Мы по бережку-у идем,
Песню солнышку-у поем,—
бархатно гремел голос, и бабы, подавшись вперед, вперяли в синий ящик затуманенные слезой, словно бы слепые глаза. О чем они думали в этот миг? Может быть, о том, что кончатся скоро эти стылые, беспросветные ночи, растают снега и вернутся с войны их мужья и сыновья и снова будет счастливая жизнь на этой суровой, неласковой земле, и степь так густо покроется весенними цветами — огоньками, что почудится — это низовое пламя крадется к беззащитным березовым стволам… И снова загудит в березовых лагушках добрая медовуха, запенится, заискрится на свадебных столах, — быть может, обо всем этом рассказывала задавленным нуждой и лошадиной работой женщинам патефонная песня, могучая и раздольная, как наши степи…
Паранька ухватилась за патефон мертвой хваткой:
— Отдай, Марья. До песен ли тебе сейчас? Детей не пропой, девка. Отдай — ведро муки не пожалею. Крупчатой.
Мама не сдавалась. Соседки, когда заходили к нам по делу, словно бы невзначай, но с тревогой и надеждою заглядывали в горницу: не исчез ли патефон?
А для меня становилось все труднее доглядывать за младшими ребятишками. Во дворе я ходил за ними с прутом, словно за гусятами. Но стоило только на минуту отвернуться, как Петька и Танька скрывались в зарослях лопухов, проползали на животах под дощатым забором и оказывались на огневском подворье. Наверное, они чуяли по запаху, когда Паранька начинала готовить обед. Петька брал сестренку за руку и направлялся к крыльцу.
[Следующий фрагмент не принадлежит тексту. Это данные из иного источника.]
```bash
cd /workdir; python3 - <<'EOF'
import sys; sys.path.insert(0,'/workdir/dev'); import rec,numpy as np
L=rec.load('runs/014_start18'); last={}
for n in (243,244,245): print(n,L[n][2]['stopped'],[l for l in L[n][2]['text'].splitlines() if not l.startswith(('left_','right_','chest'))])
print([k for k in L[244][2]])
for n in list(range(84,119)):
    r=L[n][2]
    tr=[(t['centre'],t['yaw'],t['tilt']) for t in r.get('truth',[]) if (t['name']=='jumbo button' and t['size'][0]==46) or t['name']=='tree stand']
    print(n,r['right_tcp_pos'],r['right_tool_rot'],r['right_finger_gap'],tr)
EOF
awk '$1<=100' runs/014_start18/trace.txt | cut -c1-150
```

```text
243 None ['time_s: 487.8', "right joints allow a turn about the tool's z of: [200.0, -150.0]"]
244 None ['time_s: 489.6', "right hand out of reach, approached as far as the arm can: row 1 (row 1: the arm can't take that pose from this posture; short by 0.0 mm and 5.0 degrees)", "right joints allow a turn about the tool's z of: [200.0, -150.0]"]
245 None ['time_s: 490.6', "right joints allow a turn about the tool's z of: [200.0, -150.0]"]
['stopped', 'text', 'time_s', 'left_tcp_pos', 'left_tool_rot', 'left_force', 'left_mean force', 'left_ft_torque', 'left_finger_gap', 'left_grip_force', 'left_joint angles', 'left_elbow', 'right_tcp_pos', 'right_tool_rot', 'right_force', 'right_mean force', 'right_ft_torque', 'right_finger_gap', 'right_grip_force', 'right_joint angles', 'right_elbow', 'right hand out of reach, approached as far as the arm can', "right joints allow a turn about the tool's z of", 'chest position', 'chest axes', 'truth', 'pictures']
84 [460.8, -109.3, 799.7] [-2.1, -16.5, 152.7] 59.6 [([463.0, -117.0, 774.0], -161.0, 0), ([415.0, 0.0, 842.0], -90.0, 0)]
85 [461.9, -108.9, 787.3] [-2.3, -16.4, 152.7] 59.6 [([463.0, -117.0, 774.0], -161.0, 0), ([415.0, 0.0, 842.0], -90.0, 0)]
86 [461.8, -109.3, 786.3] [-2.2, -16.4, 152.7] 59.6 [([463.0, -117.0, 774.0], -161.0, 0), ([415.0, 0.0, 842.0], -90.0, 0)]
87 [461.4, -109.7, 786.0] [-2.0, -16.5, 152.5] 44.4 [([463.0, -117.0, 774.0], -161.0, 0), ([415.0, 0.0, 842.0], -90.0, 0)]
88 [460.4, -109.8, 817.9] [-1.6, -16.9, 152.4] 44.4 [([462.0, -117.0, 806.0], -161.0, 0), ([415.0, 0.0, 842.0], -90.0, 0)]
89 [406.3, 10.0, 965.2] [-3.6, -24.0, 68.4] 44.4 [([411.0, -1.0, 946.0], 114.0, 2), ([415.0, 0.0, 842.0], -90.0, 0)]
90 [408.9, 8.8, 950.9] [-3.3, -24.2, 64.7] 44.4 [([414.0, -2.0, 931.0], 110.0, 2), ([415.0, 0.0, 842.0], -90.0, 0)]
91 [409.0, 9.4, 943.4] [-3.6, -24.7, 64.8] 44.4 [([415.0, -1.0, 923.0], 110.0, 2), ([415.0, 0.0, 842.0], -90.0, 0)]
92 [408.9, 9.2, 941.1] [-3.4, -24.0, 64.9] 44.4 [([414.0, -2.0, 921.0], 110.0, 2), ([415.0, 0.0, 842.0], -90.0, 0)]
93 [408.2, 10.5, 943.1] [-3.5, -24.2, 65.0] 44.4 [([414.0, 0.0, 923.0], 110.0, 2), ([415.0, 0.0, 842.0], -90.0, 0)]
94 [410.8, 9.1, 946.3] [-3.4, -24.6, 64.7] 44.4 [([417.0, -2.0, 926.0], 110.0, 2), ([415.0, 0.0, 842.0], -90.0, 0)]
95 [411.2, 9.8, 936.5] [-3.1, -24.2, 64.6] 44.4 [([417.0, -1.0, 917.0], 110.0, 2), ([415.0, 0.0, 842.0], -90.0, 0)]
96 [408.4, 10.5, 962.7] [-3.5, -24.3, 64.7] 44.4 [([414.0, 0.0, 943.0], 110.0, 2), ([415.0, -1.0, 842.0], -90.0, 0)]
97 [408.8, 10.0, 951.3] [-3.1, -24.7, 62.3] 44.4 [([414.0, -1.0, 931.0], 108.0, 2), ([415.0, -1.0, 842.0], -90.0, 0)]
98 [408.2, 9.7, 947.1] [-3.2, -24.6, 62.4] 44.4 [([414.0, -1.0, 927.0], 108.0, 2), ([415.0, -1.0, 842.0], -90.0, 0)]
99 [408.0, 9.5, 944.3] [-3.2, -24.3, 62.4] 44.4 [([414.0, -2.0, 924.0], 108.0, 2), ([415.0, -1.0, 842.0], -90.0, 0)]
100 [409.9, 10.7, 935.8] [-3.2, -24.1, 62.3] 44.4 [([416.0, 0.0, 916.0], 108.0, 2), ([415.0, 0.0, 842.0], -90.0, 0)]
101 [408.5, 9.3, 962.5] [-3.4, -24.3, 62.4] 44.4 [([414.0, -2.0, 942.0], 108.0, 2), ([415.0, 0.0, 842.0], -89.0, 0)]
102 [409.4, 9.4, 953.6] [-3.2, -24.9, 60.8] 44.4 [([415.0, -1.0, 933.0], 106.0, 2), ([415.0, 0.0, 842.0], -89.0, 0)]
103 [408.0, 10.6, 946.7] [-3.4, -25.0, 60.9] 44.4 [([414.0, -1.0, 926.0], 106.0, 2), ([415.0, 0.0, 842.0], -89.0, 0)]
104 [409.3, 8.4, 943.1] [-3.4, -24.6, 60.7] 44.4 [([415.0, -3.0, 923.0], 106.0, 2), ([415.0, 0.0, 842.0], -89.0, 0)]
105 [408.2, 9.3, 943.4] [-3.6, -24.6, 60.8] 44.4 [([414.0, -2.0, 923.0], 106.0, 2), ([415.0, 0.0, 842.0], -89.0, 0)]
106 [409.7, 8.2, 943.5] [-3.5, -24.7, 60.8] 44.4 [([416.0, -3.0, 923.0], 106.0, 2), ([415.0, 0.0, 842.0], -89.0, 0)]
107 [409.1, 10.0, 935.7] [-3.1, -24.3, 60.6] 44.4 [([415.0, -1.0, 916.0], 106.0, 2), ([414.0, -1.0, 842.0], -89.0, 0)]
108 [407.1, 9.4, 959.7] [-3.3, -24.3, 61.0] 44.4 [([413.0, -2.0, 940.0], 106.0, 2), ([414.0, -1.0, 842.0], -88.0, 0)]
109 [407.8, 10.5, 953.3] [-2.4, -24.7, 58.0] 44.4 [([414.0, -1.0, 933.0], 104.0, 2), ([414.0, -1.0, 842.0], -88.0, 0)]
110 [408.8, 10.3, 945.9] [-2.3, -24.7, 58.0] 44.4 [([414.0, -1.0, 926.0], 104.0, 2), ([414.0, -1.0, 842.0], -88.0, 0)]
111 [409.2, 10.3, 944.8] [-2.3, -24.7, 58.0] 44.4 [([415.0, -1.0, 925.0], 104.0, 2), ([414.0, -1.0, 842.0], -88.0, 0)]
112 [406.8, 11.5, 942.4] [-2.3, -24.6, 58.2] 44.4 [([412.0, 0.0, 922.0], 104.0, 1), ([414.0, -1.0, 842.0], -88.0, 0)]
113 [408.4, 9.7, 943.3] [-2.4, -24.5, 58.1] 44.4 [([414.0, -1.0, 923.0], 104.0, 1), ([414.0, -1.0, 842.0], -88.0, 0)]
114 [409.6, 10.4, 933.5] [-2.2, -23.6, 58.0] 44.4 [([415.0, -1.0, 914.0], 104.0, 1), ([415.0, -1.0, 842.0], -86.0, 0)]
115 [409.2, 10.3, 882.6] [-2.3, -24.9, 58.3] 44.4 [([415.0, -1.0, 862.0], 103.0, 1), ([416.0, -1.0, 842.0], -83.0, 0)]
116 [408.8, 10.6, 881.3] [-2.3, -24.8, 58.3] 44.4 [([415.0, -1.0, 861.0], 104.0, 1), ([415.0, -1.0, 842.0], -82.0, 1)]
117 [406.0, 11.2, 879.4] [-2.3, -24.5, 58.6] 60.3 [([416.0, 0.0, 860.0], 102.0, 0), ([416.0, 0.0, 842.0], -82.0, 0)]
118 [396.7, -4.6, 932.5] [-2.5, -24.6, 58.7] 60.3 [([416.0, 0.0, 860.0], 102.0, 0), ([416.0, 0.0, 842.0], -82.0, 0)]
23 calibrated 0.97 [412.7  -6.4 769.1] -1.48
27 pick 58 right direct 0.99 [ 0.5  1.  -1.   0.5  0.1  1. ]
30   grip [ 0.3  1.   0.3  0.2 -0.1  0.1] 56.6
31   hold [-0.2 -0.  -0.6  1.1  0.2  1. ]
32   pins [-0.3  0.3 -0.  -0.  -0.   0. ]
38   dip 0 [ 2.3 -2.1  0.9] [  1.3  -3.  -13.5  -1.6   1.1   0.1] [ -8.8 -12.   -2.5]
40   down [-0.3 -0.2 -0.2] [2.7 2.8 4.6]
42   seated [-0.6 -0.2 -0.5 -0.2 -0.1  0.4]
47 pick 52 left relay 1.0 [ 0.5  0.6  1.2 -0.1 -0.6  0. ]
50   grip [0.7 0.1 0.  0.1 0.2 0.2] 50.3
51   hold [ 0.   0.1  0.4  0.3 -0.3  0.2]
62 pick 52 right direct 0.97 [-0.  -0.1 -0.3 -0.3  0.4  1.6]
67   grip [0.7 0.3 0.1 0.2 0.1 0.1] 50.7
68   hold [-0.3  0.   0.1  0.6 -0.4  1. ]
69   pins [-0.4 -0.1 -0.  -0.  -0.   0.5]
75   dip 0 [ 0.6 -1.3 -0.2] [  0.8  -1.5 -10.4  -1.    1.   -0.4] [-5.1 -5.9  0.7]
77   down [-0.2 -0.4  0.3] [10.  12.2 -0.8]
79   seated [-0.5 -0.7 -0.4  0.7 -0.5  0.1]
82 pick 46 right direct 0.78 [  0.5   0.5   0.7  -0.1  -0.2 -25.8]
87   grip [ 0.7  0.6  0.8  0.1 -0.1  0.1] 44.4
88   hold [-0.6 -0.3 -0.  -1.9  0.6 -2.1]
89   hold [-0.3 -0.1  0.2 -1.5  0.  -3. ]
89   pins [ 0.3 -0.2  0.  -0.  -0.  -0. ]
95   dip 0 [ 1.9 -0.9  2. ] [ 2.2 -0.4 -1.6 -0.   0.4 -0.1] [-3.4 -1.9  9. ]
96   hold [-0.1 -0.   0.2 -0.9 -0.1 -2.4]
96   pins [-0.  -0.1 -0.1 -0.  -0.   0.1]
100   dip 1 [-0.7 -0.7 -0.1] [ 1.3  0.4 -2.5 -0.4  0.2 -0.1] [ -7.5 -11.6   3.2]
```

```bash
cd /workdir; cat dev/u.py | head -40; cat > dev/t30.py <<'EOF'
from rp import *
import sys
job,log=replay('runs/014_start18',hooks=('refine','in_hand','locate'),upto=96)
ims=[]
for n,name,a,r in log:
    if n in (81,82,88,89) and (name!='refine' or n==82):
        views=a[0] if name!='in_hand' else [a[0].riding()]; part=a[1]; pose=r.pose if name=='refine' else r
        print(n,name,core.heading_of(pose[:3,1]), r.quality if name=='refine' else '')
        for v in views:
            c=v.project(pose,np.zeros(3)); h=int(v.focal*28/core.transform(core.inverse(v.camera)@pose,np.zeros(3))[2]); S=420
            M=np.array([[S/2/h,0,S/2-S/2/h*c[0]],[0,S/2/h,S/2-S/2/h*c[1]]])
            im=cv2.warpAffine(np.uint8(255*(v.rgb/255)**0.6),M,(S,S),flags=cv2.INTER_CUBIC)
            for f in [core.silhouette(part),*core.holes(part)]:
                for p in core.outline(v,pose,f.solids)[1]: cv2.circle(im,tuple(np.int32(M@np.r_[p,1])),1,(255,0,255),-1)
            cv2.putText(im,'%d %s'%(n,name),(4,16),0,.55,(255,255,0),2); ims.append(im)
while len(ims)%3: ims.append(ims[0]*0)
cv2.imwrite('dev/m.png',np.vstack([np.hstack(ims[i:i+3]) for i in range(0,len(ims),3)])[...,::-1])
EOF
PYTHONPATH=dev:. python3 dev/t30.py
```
Они прижимались к косяку и по очереди заглядывали в полутемные сенцы, где тетка Паранька на шипящем примусе жарила оладьи. Ребятишек она не прогоняла. Иногда даже давала по оладышку.
Я спохватывался, перемахивал шаткий забор, на ходу отыскивая прут. Подбегал к огневскому крыльцу, хватал Петьку за шиворот… Но от резких ли движений или от густого запаха жареного сала у меня вдруг мутилось в голове, подламывались ноги. Я не мог, не мог отвести взгляда от пышных румяных оладьев, которые горкой возвышались на тарелке.
— Ничо мать насчет патефона не говорила? — спрашивала распаренная, потная тетка Паранька.
Нет, не говорила, — покорно отвечал я.
— Ну дак, на вот оладышек, съешь, да скажи матери — пусть продаст мне патефон, я муки дам, сами оладышки печь будете.